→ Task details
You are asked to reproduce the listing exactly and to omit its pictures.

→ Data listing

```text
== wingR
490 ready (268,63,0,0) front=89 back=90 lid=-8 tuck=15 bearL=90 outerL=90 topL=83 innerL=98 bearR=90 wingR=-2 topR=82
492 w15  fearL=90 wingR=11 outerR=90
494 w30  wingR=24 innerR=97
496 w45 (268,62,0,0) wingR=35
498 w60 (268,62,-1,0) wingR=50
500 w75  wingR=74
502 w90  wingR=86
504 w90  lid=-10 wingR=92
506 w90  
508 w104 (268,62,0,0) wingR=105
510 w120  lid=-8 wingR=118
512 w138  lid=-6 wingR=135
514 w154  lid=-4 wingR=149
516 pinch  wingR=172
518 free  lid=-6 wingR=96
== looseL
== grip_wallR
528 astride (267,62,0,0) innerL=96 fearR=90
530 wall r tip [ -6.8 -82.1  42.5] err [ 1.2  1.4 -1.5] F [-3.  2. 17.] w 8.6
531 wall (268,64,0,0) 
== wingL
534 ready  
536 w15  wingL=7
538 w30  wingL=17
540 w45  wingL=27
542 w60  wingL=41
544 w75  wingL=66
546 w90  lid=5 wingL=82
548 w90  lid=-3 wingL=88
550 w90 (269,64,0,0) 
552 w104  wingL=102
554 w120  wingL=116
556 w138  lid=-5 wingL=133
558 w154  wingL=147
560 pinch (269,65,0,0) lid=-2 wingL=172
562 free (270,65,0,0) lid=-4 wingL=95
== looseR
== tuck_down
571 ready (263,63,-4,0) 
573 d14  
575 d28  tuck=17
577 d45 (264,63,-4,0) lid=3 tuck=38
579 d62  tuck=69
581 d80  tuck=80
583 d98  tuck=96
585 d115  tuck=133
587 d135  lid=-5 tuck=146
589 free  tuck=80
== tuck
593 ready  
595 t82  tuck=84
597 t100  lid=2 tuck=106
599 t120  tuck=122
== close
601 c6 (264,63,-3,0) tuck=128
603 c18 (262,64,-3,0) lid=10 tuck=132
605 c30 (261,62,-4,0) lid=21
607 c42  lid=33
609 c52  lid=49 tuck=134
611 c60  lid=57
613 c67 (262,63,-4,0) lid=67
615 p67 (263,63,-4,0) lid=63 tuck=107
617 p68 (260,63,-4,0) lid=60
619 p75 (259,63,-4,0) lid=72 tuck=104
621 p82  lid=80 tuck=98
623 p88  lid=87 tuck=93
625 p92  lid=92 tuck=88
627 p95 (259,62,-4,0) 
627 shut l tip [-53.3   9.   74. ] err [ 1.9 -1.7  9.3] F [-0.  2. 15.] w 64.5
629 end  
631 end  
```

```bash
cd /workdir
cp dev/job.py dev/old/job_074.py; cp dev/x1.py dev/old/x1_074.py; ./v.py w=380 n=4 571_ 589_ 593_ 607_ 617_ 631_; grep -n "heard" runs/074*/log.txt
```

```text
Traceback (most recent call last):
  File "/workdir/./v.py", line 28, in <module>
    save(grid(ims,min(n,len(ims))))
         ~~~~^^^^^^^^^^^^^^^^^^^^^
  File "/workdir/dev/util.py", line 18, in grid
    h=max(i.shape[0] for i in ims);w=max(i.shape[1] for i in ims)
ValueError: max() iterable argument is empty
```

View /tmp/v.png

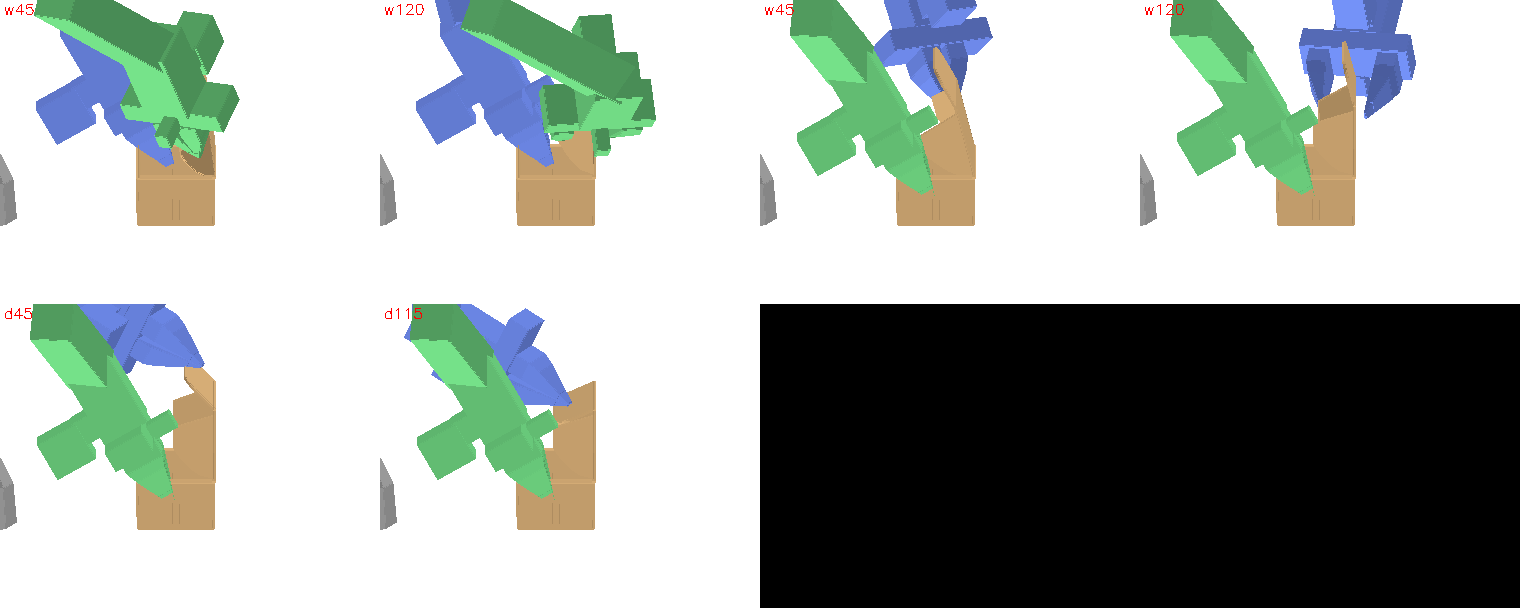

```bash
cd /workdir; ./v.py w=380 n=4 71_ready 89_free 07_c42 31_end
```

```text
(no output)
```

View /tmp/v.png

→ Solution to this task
```text
== wingR
490 ready (268,63,0,0) front=89 back=90 lid=-8 tuck=15 bearL=90 outerL=90 topL=83 innerL=98 bearR=90 wingR=-2 topR=82
492 w15  fearL=90 wingR=11 outerR=90
494 w30  wingR=24 innerR=97
496 w45 (268,62,0,0) wingR=35
498 w60 (268,62,-1,0) wingR=50
500 w75  wingR=74
502 w90  wingR=86
504 w90  lid=-10 wingR=92
506 w90  
508 w104 (268,62,0,0) wingR=105
510 w120  lid=-8 wingR=118
512 w138  lid=-6 wingR=135
514 w154  lid=-4 wingR=149
516 pinch  wingR=172
518 free  lid=-6 wingR=96
== looseL
== grip_wallR
528 astride (267,62,0,0) innerL=96 fearR=90
530 wall r tip [ -6.8 -82.1  42.5] err [ 1.2  1.4 -1.5] F [-3.  2. 17.] w 8.6
531 wall (268,64,0,0) 
== wingL
534 ready  
536 w15  wingL=7
538 w30  wingL=17
540 w45  wingL=27
542 w60  wingL=41
544 w75  wingL=66
546 w90  lid=5 wingL=82
548 w90  lid=-3 wingL=88
550 w90 (269,64,0,0) 
552 w104  wingL=102
554 w120  wingL=116
556 w138  lid=-5 wingL=133
558 w154  wingL=147
560 pinch (269,65,0,0) lid=-2 wingL=172
562 free (270,65,0,0) lid=-4 wingL=95
== looseR
== tuck_down
571 ready (263,63,-4,0) 
573 d14  
575 d28  tuck=17
577 d45 (264,63,-4,0) lid=3 tuck=38
579 d62  tuck=69
581 d80  tuck=80
583 d98  tuck=96
585 d115  tuck=133
587 d135  lid=-5 tuck=146
589 free  tuck=80
== tuck
593 ready  
595 t82  tuck=84
597 t100  lid=2 tuck=106
599 t120  tuck=122
== close
601 c6 (264,63,-3,0) tuck=128
603 c18 (262,64,-3,0) lid=10 tuck=132
605 c30 (261,62,-4,0) lid=21
607 c42  lid=33
609 c52  lid=49 tuck=134
611 c60  lid=57
613 c67 (262,63,-4,0) lid=67
615 p67 (263,63,-4,0) lid=63 tuck=107
617 p68 (260,63,-4,0) lid=60
619 p75 (259,63,-4,0) lid=72 tuck=104
621 p82  lid=80 tuck=98
623 p88  lid=87 tuck=93
625 p92  lid=92 tuck=88
627 p95 (259,62,-4,0) 
627 shut l tip [-53.3   9.   74. ] err [ 1.9 -1.7  9.3] F [-0.  2. 15.] w 64.5
629 end  
631 end  
```

```bash
cd /workdir
cp dev/job.py dev/old/job_074.py; cp dev/x1.py dev/old/x1_074.py; ./v.py w=380 n=4 571_ 589_ 593_ 607_ 617_ 631_; grep -n "heard" runs/074*/log.txt
```

```text
Traceback (most recent call last):
  File "/workdir/./v.py", line 28, in <module>
    save(grid(ims,min(n,len(ims))))
         ~~~~^^^^^^^^^^^^^^^^^^^^^
  File "/workdir/dev/util.py", line 18, in grid
    h=max(i.shape[0] for i in ims);w=max(i.shape[1] for i in ims)
ValueError: max() iterable argument is empty
```

View /tmp/v.png


```bash
cd /workdir; ./v.py w=380 n=4 71_ready 89_free 07_c42 31_end
```

```text
(no output)
```

View /tmp/v.png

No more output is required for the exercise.